Recognizing that racism is not primarily about our intent matters as we move into 2015, a year in which young people will continue to demand a national solution to racialized police brutality. Until we can stop looking for explicit racial animus, and start asking questions about the implicit forms of bias that shape the way all police officers patrol and police communities of color, the bodies will continue to pile up.  And white people’s brunches will continue to be disrupted.

Racism is more complicated and more pervasive than domestic terrorists covered in white sheets using the N-word. Racism is more complicated than your grandparents’ use of racial slurs. Racism is more complicated than whether any given person is “a good person.” Even Leigh Ann Tuohy, the good white lady who took in and raised a homeless black boy and was portrayed by Sandra Bullock in “The Blind Side,” is not immune to assuming the worst about young black men.  Acknowledging complicity is not the same thing as acknowledging intent. Acknowledging complicity is about acknowledging that you thrive in this system because your ancestors built and structured this world for you to thrive. As an isolated fact, this is not a bad thing. But in the broader context in which your ancestors also structured a world so that only white people would thrive, acknowledging complicity is an affirmation that you no longer want to compete in a rigged race.  But such assertions make the vast majority of white people uncomfortable to the point of defensiveness.  What would happen if white people moved past the defensiveness and became eager about joining together with people of color to eradicate these systems?

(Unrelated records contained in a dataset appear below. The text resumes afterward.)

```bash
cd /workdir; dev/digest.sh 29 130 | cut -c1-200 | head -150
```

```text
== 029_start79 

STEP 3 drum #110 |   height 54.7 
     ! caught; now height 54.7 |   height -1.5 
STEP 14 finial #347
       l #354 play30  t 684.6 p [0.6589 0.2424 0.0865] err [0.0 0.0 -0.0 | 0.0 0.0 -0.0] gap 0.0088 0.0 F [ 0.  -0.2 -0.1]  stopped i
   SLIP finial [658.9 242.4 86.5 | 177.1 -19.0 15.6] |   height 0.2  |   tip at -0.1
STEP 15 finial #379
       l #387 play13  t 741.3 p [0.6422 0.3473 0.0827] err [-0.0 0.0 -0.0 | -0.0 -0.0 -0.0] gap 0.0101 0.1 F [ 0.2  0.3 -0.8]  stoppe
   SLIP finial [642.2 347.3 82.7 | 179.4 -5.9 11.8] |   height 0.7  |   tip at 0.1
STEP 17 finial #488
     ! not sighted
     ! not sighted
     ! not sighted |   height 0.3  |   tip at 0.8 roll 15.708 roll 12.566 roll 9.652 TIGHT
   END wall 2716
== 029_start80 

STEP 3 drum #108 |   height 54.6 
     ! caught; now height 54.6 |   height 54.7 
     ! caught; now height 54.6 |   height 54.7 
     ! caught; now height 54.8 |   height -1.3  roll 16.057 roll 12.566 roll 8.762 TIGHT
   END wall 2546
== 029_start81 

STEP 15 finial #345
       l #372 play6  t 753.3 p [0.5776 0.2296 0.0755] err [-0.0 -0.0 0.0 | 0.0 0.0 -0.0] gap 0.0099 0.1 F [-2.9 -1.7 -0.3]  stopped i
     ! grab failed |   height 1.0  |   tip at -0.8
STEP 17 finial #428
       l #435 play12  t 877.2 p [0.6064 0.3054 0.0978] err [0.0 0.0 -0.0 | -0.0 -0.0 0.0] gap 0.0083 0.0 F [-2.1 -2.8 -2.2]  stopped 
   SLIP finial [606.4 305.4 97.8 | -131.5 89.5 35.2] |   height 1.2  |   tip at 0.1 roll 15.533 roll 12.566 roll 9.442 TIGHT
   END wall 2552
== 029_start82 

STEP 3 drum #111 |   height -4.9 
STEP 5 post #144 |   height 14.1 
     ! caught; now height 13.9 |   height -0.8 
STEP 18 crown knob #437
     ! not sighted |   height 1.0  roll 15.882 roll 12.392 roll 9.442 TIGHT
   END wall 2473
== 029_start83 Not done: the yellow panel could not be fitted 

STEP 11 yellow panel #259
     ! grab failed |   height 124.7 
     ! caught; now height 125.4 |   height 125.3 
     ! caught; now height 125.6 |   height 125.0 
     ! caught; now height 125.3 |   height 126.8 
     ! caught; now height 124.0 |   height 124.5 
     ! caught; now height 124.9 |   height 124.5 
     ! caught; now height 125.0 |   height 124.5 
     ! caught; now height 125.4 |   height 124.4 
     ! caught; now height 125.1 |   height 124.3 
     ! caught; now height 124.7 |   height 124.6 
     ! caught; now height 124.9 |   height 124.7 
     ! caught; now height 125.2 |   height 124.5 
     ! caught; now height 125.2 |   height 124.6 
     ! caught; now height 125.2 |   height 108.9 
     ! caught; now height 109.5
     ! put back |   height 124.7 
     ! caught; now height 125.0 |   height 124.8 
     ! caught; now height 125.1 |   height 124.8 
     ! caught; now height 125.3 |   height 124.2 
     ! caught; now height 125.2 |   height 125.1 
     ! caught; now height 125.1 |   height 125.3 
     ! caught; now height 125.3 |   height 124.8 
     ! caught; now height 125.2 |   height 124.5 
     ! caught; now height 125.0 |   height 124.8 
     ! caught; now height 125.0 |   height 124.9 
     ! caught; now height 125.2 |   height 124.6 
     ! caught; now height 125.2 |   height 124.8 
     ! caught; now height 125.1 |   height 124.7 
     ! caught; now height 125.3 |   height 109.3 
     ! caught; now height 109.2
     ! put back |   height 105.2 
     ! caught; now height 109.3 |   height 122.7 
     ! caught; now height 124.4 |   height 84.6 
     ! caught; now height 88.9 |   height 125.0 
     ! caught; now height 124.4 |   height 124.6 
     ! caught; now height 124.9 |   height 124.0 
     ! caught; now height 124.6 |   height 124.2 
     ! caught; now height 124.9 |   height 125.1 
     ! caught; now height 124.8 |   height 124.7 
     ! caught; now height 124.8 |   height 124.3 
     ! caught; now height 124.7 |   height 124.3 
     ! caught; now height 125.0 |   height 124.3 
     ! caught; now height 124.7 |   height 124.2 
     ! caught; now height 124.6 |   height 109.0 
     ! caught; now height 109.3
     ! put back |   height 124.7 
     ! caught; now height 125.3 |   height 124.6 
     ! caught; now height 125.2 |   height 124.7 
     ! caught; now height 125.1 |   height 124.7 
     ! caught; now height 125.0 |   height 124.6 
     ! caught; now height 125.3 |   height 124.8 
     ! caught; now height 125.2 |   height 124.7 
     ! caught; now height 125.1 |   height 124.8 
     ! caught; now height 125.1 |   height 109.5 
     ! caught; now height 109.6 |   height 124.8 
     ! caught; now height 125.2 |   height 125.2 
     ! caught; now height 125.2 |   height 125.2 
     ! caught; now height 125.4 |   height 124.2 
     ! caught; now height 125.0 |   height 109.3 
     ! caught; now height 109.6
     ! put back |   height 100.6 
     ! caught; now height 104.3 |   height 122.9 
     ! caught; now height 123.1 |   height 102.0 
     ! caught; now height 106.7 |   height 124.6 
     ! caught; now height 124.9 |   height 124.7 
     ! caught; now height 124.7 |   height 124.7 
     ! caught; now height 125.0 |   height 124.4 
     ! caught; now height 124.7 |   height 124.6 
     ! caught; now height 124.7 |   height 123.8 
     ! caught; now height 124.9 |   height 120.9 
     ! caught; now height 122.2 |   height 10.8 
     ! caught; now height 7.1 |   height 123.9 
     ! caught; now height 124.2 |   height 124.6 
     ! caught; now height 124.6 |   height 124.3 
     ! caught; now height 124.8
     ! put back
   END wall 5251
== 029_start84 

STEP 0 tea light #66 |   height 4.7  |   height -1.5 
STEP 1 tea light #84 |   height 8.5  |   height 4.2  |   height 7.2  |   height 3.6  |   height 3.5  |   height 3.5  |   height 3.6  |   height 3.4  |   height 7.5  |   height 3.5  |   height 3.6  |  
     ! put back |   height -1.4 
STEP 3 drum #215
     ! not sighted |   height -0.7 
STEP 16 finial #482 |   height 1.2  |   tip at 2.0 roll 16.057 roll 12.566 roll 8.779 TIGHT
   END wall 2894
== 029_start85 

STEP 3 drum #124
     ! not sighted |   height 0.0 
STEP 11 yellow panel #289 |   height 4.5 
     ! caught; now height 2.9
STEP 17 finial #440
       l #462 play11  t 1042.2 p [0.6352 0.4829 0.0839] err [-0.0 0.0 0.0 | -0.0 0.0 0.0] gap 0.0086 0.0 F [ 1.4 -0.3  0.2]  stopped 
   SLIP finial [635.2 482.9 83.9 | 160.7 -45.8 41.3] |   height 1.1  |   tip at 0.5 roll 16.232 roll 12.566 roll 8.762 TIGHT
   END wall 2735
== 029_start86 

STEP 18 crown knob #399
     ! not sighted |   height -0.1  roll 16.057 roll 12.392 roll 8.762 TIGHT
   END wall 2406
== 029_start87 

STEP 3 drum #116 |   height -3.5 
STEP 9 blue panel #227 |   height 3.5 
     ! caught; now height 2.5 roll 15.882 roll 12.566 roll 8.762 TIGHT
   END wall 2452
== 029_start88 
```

If, like me, the results of your implicit bias quiz have you feeling overwhelmed, and have you feeling like ending racism is too big a goal, too elusive a goal, then let’s try this. Even though I am skeptical of New Year’s resolutions, I always feel like an underachiever when I watch my friends make them, while I, being slightly contrary, refuse. But a friend shared this post that encourages us to focus not so much on goals but on systems. In the fight for racial justice, I think the broader lesson applies. If we want to see an end to racism, we have to change – or even overhaul-- the system. The deaths of every victim from Eric Garner to Tanisha Anderson to NYPD Officers Liu and Ramos are severe symptoms of a system that does not well serve those of us who love justice.

You can’t escape complicity. But you can – as we all can—set new intentions and do our damnedest to bring them to fruition. Let’s set new intentions, put in place new, more constructive systems that are not beholden to our intentions, and commit to act on behalf of justice, for others and ourselves. I believe this will work in my battle with weight loss. And I believe it will work in our battle with white supremacy, too.